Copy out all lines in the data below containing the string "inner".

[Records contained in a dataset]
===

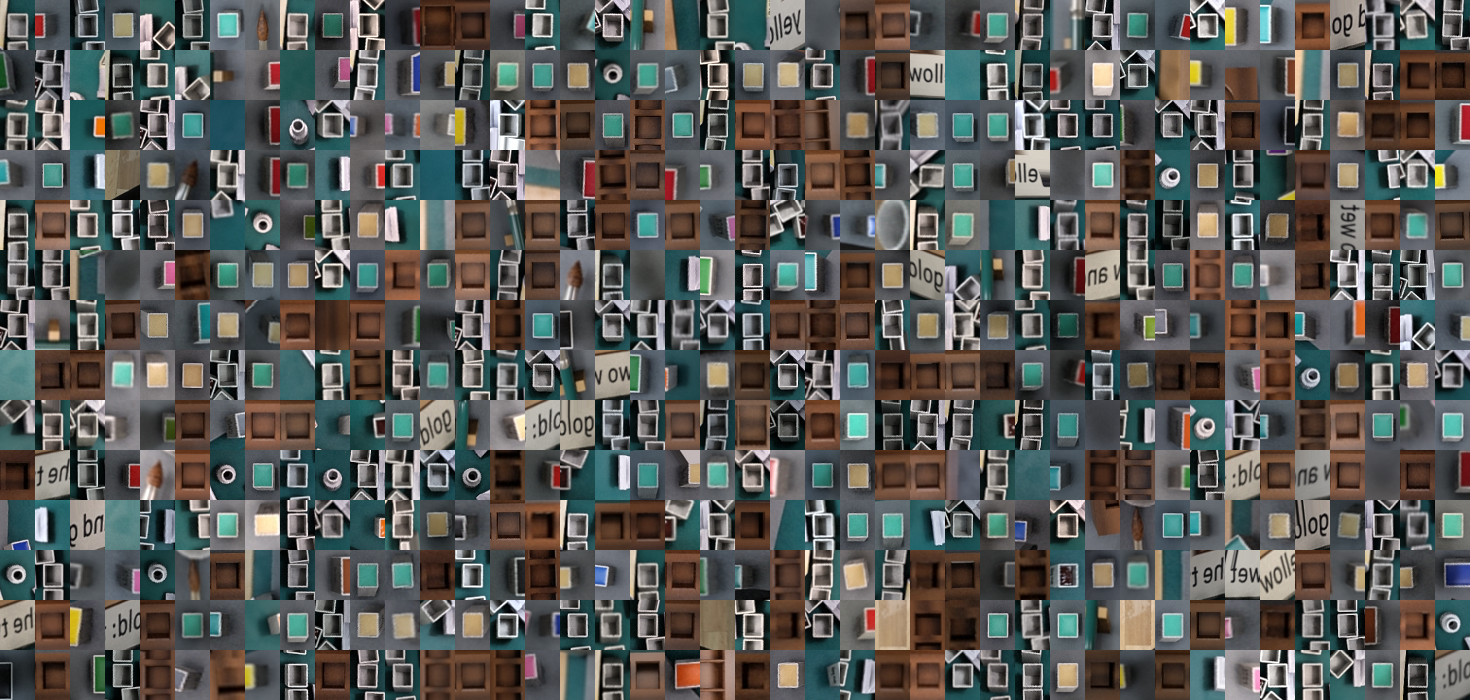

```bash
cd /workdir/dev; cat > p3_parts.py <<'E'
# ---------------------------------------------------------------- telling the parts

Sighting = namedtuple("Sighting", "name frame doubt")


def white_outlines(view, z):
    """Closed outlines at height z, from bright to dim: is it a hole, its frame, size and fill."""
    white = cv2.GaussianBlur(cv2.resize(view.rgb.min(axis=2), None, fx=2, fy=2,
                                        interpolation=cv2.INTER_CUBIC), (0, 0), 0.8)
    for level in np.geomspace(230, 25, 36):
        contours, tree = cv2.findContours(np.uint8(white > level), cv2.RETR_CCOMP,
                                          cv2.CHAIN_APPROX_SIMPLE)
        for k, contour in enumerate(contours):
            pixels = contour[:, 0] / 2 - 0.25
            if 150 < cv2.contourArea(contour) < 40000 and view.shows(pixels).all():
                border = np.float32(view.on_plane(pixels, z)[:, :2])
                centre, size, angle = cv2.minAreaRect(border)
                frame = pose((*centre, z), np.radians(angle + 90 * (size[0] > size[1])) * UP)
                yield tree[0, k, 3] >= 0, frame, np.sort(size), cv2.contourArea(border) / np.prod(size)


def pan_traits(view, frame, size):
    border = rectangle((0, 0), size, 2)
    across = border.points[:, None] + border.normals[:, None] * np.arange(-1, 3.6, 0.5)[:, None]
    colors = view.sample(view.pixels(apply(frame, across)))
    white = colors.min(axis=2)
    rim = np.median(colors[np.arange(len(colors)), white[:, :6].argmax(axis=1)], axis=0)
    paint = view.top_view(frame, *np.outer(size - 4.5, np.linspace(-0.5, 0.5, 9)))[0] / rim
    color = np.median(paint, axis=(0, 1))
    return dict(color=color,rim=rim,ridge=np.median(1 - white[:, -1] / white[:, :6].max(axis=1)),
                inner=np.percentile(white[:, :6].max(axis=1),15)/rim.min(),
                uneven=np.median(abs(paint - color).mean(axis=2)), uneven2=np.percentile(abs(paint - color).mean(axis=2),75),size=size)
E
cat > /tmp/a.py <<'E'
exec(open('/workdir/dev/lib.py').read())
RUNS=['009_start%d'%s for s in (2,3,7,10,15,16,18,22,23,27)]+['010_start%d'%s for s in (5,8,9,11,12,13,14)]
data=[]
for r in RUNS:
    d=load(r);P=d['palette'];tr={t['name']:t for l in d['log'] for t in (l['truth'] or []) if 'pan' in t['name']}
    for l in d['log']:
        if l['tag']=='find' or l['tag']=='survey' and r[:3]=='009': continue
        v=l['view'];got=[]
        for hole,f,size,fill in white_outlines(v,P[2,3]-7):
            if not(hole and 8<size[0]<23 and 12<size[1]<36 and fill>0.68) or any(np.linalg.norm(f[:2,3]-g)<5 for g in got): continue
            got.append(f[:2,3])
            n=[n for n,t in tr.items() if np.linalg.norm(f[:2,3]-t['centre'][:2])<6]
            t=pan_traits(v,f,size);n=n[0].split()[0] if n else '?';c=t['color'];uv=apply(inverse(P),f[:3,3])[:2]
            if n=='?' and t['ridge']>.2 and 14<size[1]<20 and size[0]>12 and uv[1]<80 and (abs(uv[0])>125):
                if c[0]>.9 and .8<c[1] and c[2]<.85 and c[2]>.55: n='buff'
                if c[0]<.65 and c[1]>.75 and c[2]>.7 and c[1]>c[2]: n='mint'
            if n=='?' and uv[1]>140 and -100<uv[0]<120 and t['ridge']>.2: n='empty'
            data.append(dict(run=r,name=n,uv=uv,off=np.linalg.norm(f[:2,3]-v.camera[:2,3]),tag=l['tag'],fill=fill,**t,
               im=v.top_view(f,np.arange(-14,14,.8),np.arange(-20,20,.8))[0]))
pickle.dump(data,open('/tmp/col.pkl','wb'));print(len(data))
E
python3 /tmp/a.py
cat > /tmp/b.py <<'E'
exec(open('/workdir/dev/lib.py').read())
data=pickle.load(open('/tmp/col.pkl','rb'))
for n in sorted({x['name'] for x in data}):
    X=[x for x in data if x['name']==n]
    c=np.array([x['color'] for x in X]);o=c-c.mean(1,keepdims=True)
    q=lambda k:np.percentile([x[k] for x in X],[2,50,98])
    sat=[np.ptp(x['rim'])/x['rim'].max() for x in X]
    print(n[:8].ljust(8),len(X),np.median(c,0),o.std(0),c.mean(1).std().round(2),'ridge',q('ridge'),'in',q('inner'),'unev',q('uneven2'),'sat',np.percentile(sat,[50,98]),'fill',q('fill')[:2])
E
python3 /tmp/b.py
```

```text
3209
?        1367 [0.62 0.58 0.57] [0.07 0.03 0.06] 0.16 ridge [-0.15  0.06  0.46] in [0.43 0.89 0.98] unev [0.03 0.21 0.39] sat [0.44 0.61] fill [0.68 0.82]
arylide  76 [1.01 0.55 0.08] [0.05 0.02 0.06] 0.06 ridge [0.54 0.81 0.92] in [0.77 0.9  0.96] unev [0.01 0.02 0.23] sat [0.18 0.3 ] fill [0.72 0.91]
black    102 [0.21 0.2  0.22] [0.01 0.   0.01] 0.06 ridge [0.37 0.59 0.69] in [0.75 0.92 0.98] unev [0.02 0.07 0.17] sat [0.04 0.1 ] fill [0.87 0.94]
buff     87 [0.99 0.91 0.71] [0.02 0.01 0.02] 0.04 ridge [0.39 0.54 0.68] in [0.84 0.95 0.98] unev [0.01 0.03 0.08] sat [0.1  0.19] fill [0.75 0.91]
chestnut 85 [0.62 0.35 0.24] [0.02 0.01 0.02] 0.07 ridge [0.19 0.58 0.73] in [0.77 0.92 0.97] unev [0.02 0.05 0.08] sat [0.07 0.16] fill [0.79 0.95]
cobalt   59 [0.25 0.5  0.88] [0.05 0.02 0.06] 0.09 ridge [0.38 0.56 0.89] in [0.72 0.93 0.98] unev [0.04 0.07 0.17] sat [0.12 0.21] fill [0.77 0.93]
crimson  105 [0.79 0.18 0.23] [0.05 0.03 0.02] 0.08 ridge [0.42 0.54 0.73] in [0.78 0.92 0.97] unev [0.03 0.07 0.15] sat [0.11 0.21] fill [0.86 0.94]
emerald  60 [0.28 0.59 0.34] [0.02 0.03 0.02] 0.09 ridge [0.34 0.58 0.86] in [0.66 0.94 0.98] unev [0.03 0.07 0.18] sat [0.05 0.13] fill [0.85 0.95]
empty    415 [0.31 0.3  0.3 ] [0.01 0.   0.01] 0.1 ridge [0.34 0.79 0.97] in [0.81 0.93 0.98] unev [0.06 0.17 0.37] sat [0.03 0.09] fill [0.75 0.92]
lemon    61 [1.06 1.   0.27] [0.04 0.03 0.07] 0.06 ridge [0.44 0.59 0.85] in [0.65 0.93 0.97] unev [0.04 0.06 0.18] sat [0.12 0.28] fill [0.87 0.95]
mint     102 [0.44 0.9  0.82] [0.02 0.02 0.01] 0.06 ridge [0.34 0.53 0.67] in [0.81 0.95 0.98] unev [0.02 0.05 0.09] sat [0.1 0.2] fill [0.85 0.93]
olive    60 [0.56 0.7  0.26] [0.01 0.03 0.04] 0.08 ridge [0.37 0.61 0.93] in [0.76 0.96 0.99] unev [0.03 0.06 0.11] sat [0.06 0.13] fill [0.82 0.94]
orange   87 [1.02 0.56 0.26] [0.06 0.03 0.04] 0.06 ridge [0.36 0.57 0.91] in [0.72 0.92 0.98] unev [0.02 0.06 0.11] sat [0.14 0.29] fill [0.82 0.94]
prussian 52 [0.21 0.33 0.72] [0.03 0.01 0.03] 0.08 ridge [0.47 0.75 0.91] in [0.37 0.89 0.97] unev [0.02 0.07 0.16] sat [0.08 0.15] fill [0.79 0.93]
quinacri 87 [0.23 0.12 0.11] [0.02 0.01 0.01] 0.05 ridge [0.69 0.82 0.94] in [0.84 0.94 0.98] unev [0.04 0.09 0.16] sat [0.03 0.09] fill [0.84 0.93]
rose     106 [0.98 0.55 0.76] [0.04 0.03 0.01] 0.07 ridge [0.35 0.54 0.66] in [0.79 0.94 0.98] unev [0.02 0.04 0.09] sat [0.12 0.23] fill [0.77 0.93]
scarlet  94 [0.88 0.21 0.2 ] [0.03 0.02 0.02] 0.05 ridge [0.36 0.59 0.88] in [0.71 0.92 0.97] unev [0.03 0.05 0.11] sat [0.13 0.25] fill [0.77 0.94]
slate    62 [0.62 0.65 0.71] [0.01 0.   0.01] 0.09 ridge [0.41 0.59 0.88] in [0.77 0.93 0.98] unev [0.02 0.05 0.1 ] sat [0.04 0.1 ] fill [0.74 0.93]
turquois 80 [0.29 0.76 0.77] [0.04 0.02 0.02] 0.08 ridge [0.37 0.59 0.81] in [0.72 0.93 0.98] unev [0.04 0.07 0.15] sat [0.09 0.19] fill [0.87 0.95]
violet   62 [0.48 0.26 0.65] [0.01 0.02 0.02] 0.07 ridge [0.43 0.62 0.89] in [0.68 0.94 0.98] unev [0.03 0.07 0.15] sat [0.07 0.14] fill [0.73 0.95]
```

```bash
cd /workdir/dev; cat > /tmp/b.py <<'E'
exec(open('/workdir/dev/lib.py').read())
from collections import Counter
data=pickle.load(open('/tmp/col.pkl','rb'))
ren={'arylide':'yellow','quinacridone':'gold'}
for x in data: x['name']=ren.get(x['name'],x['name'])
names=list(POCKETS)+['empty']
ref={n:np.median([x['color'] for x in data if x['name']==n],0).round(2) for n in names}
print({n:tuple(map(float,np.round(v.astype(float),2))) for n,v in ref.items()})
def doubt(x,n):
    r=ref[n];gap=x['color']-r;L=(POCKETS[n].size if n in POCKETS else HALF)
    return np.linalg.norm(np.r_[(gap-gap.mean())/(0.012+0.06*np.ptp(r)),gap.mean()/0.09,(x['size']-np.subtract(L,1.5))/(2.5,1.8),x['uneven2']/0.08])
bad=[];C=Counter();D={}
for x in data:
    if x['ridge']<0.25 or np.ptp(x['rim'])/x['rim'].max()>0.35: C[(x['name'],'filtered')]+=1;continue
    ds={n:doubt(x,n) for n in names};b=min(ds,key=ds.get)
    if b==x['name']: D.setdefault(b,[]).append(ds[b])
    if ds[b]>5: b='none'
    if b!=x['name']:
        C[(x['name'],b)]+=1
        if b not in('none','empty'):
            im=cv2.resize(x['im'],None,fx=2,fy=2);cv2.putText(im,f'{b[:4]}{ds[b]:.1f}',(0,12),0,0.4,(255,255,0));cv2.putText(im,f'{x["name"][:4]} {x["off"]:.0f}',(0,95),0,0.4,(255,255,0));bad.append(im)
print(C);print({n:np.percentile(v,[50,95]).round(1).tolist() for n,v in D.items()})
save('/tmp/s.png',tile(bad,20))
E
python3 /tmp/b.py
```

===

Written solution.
                inner=np.percentile(white[:, :6].max(axis=1),15)/rim.min(),
    print(n[:8].ljust(8),len(X),np.median(c,0),o.std(0),c.mean(1).std().round(2),'ridge',q('ridge'),'in',q('inner'),'unev',q('uneven2'),'sat',np.percentile(sat,[50,98]),'fill',q('fill')[:2])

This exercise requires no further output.